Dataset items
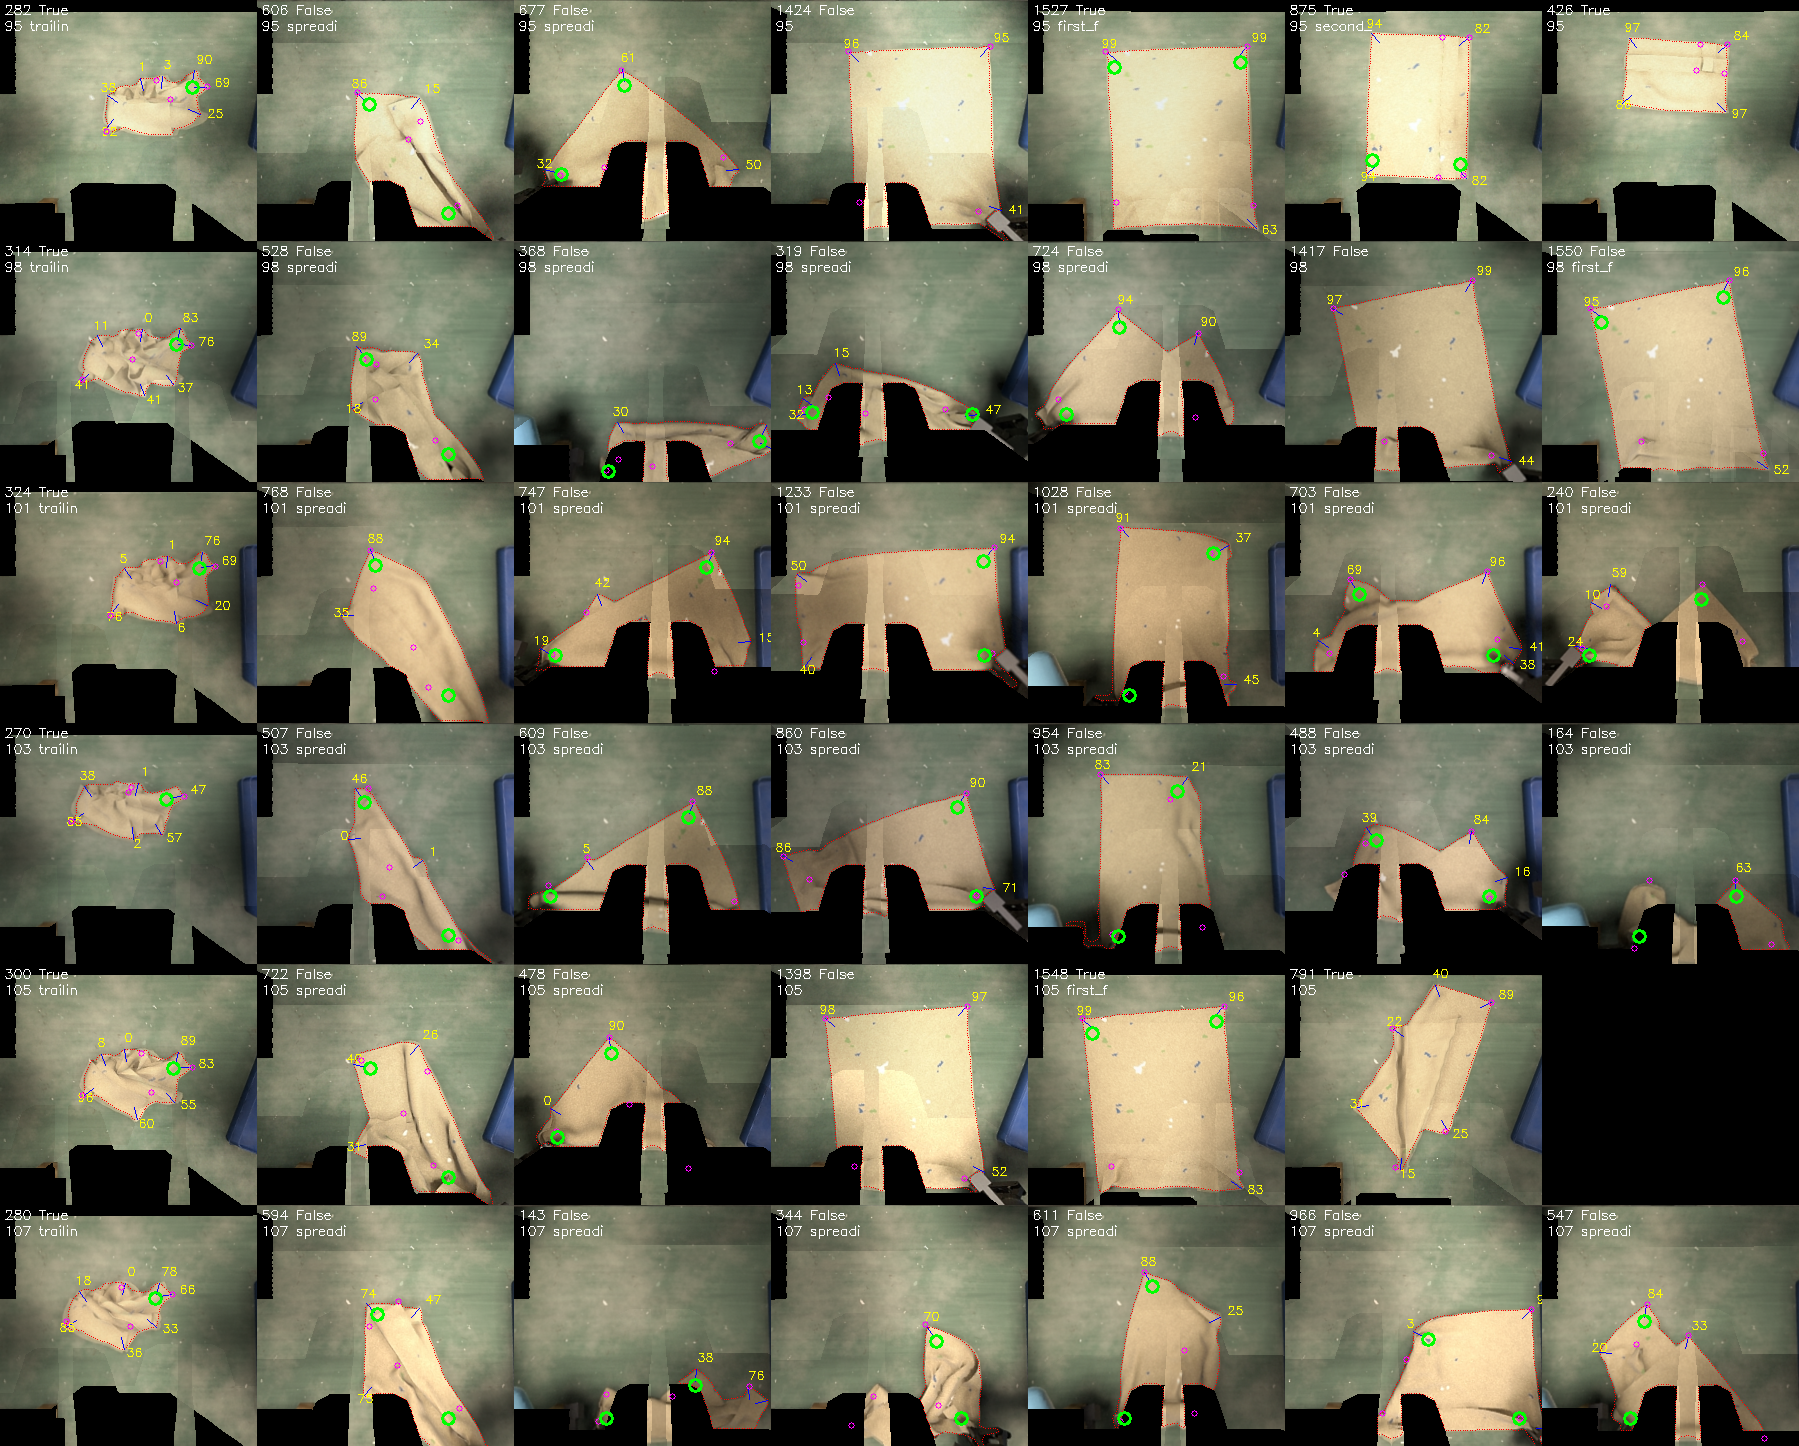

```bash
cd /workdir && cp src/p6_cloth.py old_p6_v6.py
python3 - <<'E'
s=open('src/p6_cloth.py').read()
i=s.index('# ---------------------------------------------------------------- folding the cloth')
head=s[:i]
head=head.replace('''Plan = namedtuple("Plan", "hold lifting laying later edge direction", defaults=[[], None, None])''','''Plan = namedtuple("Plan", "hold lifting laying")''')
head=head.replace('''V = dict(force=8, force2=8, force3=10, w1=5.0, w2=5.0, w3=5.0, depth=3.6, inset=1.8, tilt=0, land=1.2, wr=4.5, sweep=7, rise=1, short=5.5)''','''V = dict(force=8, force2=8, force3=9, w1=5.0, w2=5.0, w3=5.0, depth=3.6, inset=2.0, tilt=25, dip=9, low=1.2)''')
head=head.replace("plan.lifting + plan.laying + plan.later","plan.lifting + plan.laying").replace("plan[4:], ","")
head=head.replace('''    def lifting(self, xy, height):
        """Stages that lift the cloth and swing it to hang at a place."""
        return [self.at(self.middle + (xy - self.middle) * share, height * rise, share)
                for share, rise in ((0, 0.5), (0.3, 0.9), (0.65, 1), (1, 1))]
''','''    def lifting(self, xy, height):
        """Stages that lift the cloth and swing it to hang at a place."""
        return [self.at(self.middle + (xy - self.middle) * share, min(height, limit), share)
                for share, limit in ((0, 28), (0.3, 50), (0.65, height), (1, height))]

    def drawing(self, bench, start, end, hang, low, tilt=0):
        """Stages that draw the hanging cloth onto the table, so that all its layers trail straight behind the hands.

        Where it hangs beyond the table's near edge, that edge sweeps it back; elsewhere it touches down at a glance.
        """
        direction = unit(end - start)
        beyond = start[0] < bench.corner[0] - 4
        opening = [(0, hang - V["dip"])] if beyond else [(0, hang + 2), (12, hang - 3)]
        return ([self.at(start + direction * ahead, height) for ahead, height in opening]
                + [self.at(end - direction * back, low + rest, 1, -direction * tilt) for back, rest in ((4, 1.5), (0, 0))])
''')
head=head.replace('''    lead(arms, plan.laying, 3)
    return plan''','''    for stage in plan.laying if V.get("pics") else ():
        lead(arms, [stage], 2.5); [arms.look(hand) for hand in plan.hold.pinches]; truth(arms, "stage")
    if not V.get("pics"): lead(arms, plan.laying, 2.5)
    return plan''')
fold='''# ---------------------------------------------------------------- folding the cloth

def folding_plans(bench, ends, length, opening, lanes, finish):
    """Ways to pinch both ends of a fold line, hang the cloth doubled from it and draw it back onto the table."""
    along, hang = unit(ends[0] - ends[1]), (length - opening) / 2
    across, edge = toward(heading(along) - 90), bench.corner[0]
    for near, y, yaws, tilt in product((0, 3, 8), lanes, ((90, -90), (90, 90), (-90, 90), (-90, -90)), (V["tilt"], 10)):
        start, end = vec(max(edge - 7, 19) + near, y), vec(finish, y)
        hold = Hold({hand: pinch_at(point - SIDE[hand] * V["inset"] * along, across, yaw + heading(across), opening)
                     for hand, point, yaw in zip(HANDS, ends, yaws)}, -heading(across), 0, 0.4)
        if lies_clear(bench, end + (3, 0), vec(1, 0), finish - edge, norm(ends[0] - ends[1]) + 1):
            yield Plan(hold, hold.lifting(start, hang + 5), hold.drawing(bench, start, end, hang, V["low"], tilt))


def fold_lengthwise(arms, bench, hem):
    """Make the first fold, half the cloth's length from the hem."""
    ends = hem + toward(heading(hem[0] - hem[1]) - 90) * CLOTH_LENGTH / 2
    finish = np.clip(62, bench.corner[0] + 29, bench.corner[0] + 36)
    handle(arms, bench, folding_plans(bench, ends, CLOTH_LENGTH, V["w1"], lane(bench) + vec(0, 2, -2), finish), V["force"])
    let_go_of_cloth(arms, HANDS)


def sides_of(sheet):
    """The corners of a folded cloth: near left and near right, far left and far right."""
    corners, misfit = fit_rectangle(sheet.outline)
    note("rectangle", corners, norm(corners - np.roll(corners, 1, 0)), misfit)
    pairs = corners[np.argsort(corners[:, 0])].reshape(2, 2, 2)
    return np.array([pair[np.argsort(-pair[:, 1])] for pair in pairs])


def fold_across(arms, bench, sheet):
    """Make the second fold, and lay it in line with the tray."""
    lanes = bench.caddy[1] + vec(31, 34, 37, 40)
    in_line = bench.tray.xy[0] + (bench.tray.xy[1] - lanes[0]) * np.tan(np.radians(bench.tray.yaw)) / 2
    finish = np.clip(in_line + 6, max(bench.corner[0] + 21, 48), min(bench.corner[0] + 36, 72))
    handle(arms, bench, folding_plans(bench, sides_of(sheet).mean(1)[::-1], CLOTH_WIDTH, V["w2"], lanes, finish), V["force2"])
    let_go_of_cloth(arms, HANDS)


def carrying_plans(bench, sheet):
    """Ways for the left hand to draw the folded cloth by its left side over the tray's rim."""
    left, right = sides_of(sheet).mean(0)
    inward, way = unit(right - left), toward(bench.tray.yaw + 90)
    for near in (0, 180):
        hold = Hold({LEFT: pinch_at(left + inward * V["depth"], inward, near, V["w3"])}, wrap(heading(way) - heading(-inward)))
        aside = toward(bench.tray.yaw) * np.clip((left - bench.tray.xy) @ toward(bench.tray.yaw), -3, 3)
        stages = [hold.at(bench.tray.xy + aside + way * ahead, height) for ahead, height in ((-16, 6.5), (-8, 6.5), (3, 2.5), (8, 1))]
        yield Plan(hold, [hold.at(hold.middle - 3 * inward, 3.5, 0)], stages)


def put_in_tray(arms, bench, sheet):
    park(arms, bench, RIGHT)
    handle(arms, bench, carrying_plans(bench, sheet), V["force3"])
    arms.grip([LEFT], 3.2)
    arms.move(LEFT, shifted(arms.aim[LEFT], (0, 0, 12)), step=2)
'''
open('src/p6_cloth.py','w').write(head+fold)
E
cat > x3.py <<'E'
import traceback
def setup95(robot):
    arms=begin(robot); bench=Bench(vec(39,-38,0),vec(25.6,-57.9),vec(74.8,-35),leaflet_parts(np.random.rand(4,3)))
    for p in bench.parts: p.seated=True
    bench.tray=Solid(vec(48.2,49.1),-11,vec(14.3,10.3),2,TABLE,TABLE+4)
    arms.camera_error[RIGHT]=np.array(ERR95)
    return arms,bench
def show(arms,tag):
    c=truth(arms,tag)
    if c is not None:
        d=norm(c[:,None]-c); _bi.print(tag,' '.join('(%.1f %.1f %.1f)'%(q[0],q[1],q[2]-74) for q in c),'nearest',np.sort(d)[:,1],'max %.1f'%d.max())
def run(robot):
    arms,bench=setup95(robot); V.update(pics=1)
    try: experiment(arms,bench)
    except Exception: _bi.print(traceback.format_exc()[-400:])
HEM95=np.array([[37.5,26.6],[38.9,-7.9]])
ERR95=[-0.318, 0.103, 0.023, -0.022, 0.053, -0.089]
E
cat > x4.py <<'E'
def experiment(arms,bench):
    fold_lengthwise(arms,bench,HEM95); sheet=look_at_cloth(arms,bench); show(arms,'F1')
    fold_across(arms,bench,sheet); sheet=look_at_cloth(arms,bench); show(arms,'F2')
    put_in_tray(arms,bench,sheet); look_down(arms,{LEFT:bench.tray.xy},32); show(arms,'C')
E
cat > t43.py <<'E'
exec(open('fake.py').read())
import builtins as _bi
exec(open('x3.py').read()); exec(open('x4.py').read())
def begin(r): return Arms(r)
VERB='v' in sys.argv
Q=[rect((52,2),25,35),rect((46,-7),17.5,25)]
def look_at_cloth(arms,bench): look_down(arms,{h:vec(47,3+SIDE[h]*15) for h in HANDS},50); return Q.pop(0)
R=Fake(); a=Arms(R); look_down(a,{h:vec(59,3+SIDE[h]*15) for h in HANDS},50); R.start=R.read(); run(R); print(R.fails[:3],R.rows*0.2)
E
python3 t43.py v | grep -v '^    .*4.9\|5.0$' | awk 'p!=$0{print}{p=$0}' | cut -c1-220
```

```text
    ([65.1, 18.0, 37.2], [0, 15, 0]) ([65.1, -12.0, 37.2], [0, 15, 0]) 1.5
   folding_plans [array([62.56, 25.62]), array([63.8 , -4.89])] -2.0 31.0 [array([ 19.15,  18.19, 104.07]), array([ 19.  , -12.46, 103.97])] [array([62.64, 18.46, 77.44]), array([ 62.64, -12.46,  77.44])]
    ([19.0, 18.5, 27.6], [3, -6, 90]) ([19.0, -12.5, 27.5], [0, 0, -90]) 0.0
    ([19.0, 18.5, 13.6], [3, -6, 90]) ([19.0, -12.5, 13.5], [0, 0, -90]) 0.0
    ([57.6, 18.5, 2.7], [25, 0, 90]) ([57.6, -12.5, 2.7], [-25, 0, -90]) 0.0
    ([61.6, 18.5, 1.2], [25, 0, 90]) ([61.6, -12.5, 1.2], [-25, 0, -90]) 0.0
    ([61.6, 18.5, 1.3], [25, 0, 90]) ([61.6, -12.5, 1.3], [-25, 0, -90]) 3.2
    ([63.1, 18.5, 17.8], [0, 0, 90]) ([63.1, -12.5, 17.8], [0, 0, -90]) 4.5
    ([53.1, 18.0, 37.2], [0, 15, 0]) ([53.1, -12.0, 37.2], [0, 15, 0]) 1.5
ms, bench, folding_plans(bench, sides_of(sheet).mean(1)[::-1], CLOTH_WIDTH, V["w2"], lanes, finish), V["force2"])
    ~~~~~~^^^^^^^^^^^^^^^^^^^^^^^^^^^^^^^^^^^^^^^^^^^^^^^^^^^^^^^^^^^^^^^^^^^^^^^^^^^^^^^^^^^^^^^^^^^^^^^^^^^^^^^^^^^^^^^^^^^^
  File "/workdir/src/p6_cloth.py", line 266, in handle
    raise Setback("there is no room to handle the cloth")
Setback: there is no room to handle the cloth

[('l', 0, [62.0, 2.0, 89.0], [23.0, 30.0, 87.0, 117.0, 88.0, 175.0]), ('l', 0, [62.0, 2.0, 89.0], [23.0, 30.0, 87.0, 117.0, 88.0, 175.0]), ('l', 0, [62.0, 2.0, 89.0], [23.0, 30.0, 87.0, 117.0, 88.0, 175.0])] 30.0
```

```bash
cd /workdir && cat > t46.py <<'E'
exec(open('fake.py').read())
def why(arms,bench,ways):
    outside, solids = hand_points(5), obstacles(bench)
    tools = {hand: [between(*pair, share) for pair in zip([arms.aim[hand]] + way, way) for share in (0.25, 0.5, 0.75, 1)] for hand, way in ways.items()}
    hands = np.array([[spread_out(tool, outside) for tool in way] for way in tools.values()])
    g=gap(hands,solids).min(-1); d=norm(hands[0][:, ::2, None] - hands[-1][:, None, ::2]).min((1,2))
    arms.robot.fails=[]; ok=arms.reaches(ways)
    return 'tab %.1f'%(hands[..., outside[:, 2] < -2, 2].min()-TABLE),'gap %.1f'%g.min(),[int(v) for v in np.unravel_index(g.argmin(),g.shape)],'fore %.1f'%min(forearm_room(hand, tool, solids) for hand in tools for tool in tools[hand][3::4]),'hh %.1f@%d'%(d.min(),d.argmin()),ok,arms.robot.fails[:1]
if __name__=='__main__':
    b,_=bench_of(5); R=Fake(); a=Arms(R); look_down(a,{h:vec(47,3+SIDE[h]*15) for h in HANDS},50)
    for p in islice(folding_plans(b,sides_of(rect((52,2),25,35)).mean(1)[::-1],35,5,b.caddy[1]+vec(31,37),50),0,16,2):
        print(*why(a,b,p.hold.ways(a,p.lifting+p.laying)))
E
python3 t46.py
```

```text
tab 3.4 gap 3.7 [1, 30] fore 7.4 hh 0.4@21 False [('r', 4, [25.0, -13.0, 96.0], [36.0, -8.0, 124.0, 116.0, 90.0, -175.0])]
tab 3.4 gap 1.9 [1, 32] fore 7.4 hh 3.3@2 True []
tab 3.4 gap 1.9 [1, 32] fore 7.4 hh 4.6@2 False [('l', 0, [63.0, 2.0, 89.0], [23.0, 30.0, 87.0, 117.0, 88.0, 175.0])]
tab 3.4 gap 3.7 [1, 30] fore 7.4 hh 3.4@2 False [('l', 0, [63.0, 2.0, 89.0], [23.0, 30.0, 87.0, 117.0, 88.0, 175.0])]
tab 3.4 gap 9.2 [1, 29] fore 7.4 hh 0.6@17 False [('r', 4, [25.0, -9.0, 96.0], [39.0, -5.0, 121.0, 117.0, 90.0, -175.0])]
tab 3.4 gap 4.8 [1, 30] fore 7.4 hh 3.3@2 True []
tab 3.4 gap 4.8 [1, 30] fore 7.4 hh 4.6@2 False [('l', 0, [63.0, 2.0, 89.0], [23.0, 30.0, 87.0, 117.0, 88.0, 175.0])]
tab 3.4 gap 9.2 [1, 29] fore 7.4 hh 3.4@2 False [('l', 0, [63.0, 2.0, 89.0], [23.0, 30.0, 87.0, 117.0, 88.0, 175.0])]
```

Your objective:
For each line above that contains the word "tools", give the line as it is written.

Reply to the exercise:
    tools = {hand: [between(*pair, share) for pair in zip([arms.aim[hand]] + way, way) for share in (0.25, 0.5, 0.75, 1)] for hand, way in ways.items()}
    hands = np.array([[spread_out(tool, outside) for tool in way] for way in tools.values()])
    return 'tab %.1f'%(hands[..., outside[:, 2] < -2, 2].min()-TABLE),'gap %.1f'%g.min(),[int(v) for v in np.unravel_index(g.argmin(),g.shape)],'fore %.1f'%min(forearm_room(hand, tool, solids) for hand in tools for tool in tools[hand][3::4]),'hh %.1f@%d'%(d.min(),d.argmin()),ok,arms.robot.fails[:1]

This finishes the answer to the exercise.